Ella continuaba masturbándose y apartándome de ella me
dirigí hasta la otra parte de la mesa, cogí su juguete con una mano y
agarrándola busqué su coño con mi lengua lamiendo su duro clítoris, mis
movimientos sobre él eran rápidos y seguidos, haciendo que gimiera y acelerara
su respiración, mientras comía de ella y con su juguete en mi mano empecé
acariciando su culo haciendo que se abriera a su paso, introduciéndolo poco a
poco dentro de él, elevaba y abría sus piernas para que entrara mucho mejor,
estaba totalmente mojado por su flujo haciendo que se deslizara por dentro de
su culo con mucha facilidad, le follaba el culo mientras comía su coño, gemía
sin parar alcanzando a oir que no parara, aunque mi intención era que no se
corriera aún, pero no sabía si lo podría evitar.

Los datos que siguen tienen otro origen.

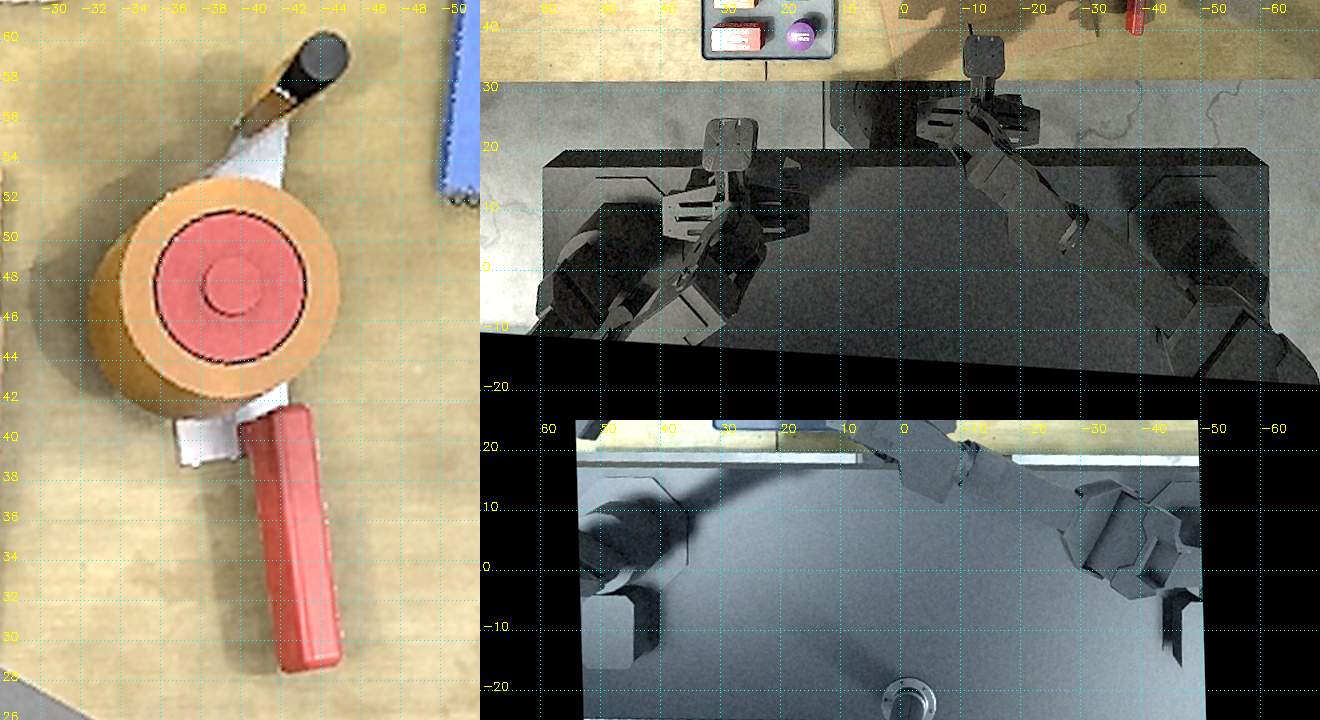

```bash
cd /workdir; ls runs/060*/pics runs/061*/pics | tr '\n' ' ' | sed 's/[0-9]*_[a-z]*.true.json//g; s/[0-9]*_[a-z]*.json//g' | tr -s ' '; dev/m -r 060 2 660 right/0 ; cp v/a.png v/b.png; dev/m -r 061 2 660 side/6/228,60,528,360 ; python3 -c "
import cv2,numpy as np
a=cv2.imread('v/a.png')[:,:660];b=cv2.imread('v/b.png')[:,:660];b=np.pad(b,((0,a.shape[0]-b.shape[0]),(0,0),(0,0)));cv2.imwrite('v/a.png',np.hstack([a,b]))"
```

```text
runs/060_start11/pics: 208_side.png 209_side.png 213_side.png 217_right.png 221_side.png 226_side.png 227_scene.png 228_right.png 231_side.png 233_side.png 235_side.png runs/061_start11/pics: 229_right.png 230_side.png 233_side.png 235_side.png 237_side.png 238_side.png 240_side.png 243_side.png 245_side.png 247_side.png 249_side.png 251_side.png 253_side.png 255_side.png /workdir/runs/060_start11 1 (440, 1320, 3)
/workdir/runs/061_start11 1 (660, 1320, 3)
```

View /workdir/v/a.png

Cogí mi polla y empecé a
masturbarme con la intención que se me pusiera dura otra vez, quería follarla y
sentir su coño, empezaba a ponerse dura de nuevo, ella se movía cada vez más
rápido y no pude evitar que se corriera, apretaba fuerte para que no sacara su
juguete del culo mientras se corría en mi boca, sus gemidos pasaron a gritos
hondos de placer, el vibrador se mantenía dentro no quería que lo sacara de
allí. Sin dejar que descansara la cogí de la piernas levantándome he introduje
mi polla dentro de ella, estaba totalmente exhausta y llena en sus dos
agujeros, la empujaba con fuerza haciendo que se levantara de la mesa en cada
movimiento, su mano cogía el juguete para que no se saliera de su culo, solo me
pedía que la follara más y más, notaba el juguete en mi polla en cada
movimiento que hacía, se agarraba la teta con fuerza y su descontrol era total,
esa señorita tímida era una verdadera zorra follando, eso me volvía loco de
placer, tocaba su fondo en cada empujón que le daba sobre la mesa con sus
piernas abiertas y apoyadas en mi mojándome con su caliente flujo. Después de
un momento así llegó a un nuevo orgasmo, sus piernas temblaban sobre mi, yo
quería correrme de nuevo, así que dejé caer sus piernas y sacando mi polla
empecé a masturbarme con fuerza, quería que sintiera mi leche sobre su coño,
ella permanecía inmóvil mientras yo la miraba loco de placer. Notaba como me
subía todo y la impregnaba de semen, había explotado otra vez vaciándome sobre
ella. Me tumbé encima de ella poniendo mi polla entre sus piernas, nos habíamos
quedado exhaustos los dos, mientras pensaba lo bien que había venido darme esa
ducha, la cerveza con mis amigos había valido la pena perdérmela, aunque cuando
terminamos nos auto invitamos a la salud de la dueña del chalet, ya que tenía
alguna guardada en su nevera.
Si mi amigo se hubiera enterado seguro que me habría dicho
de todo, así que como siempre, nunca cuanto lo que hago.
Con aquella chica tímida y simpática hubo algo más que aquel
precioso polvo, quizá os lo cuente algún día.